Horace Harmon Lurton (February 26, 1844 – July 12, 1914) was an Associate Justice of the Supreme Court of the United States and previously was a United States circuit judge of the United States Court of Appeals for the Sixth Circuit and of the United States Circuit Courts for the Sixth Circuit.

==Early life==

Lurton was born on February 26, 1844, in Newport, Kentucky. He attended the Old University of Chicago, (Note: Lurton's Federal Judicial Center biography indicates he attended "Douglas University", which actually was a pejorative term for the Old University of Chicago, stemming from Stephen Douglas's involvement with the institution.) then received a Bachelor of Laws in 1867 from Cumberland School of Law (then part of Cumberland University, now part of Samford University).
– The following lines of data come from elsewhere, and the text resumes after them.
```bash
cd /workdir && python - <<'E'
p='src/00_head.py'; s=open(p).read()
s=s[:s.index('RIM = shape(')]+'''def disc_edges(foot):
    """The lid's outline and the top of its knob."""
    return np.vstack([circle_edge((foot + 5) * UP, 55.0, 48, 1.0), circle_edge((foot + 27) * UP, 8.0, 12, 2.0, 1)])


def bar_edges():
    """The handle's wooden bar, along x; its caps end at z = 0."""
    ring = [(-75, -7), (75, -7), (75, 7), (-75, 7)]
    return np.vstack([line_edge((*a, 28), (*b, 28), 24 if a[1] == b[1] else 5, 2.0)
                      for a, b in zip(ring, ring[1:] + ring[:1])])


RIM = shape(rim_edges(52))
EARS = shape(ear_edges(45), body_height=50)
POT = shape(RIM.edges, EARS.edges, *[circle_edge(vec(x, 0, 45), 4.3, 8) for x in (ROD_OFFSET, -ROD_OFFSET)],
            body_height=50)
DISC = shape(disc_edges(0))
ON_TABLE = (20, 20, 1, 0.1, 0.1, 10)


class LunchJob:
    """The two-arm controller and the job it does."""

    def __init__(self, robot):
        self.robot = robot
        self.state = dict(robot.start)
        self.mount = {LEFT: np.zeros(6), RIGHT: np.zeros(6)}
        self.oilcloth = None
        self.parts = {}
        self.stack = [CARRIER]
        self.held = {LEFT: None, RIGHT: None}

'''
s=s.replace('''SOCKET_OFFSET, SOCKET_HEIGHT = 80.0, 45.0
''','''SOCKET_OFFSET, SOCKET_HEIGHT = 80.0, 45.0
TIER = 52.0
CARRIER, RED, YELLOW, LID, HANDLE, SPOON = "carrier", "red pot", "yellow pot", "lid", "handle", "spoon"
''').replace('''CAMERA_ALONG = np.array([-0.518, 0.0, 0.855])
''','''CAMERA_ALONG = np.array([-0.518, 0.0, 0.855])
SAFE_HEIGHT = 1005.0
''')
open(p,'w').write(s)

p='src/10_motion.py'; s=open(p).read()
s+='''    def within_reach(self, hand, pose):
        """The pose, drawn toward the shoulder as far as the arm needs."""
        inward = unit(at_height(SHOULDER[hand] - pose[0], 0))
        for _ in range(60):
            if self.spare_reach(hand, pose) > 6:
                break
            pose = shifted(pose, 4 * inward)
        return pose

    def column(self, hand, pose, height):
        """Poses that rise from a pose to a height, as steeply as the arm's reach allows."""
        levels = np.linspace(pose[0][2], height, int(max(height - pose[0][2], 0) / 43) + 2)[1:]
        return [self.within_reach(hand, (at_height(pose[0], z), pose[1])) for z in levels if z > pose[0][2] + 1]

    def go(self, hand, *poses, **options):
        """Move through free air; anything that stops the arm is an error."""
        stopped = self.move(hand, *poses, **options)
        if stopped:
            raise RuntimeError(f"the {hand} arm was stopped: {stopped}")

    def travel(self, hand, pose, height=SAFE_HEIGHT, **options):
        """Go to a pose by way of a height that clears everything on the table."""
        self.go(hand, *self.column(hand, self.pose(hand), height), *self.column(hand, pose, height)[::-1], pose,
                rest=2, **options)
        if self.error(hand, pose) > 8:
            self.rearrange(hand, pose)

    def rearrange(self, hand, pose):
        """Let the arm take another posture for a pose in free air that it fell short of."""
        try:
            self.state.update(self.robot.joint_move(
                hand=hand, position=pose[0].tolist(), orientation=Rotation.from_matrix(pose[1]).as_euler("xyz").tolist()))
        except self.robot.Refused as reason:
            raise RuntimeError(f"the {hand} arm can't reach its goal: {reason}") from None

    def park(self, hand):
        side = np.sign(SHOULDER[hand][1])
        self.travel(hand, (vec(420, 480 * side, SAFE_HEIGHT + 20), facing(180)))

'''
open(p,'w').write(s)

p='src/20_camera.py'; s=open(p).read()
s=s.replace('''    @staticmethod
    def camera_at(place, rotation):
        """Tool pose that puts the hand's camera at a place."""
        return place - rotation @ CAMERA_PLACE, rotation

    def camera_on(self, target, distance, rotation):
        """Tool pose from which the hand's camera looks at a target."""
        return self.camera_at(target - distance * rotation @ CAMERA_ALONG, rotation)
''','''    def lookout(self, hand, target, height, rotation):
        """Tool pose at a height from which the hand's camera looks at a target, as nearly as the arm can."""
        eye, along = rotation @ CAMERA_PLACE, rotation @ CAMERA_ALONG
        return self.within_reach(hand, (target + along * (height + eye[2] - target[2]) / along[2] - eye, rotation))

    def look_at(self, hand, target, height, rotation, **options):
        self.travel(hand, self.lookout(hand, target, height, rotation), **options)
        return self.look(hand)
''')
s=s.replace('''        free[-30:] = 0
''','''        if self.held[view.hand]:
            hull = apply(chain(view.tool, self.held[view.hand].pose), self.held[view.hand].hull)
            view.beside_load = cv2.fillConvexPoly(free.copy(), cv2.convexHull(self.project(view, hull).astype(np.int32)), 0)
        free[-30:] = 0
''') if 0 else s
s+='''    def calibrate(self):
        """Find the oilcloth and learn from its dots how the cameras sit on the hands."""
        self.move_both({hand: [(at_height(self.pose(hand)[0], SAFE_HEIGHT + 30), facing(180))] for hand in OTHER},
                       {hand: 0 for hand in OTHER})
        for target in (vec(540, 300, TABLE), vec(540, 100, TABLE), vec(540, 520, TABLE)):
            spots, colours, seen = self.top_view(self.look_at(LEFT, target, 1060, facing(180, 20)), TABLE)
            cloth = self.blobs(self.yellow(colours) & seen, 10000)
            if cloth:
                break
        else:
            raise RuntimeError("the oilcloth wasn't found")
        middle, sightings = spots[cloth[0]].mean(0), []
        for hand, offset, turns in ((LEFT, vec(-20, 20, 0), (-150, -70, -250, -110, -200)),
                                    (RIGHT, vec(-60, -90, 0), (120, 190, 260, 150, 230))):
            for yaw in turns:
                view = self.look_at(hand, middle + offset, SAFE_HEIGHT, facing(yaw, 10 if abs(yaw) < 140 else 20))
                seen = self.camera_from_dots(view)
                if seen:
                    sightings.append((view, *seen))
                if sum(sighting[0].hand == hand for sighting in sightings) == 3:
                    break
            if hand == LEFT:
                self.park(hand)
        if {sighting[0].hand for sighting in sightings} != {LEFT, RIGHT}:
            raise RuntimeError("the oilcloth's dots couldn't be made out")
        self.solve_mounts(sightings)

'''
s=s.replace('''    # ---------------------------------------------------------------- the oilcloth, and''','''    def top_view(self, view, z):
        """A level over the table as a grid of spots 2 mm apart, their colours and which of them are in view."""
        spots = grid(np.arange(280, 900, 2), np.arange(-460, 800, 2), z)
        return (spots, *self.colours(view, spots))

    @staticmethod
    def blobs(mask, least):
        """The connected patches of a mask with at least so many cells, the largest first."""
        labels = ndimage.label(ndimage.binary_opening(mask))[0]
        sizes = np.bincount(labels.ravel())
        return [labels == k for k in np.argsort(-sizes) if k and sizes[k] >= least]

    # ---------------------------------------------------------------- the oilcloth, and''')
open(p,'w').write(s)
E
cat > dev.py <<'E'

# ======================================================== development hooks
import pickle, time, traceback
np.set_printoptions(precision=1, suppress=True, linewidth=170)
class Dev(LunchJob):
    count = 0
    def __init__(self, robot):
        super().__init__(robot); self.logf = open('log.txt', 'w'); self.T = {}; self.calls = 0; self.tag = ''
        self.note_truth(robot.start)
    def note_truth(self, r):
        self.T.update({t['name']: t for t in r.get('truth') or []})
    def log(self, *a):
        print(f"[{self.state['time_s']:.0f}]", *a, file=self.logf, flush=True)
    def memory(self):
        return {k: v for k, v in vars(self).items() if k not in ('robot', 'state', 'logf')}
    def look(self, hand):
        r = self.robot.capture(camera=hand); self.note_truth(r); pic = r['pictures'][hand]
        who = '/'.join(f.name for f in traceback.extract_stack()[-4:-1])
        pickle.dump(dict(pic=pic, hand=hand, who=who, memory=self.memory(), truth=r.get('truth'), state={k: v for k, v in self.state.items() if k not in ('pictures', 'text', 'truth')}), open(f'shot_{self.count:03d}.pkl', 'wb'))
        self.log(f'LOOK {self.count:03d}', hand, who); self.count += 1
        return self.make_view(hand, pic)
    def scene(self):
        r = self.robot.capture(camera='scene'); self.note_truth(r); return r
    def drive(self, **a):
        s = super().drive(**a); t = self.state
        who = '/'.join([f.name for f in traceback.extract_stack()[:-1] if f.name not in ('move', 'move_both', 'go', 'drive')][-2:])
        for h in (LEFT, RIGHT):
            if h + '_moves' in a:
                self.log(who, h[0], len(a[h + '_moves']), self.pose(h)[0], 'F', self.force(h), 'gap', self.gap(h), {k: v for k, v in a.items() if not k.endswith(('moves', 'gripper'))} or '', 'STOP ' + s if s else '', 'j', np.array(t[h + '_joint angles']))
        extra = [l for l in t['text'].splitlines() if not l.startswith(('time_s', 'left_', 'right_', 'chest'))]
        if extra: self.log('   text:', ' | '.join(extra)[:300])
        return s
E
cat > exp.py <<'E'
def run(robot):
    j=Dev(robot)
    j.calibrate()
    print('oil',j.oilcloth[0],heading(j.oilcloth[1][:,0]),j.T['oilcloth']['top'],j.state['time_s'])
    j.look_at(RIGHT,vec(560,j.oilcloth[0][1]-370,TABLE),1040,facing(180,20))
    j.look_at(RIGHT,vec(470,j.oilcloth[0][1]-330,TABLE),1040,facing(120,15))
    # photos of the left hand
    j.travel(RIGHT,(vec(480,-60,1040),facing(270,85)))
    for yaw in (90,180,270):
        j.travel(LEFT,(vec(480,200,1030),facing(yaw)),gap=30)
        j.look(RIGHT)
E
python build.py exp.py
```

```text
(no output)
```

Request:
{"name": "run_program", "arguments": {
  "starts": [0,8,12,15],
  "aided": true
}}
He served in the Confederate States Army as a Sergeant Major with the 5th Tennessee Infantry at the age of 17, left for ill health, and later served as a private in the 2nd Kentucky Infantry and 3rd Kentucky Cavalry from 1862 to 1865. He was twice captured by Union forces, the second time sent as a prisoner of war to Johnson's Island Prison Camp in Sandusky Bay, Ohio. He claimed he was later paroled by President Lincoln because of pleas for mercy from his mother but this was merely an anecdote he often repeated to dinner guests, according to historian Roger Long. Mr. Long explains in detail what the evidence shows in an article he wrote in the December 1994 edition of Civil War Times. According to Mr. Long, apparently he was paroled from Johnson's Island only when he signed the oath of allegiance, not because of any act of the president. Mr Long's article includes interesting details about Lurton's service as well as possible reasons for the anecdote he was so fond of repeating.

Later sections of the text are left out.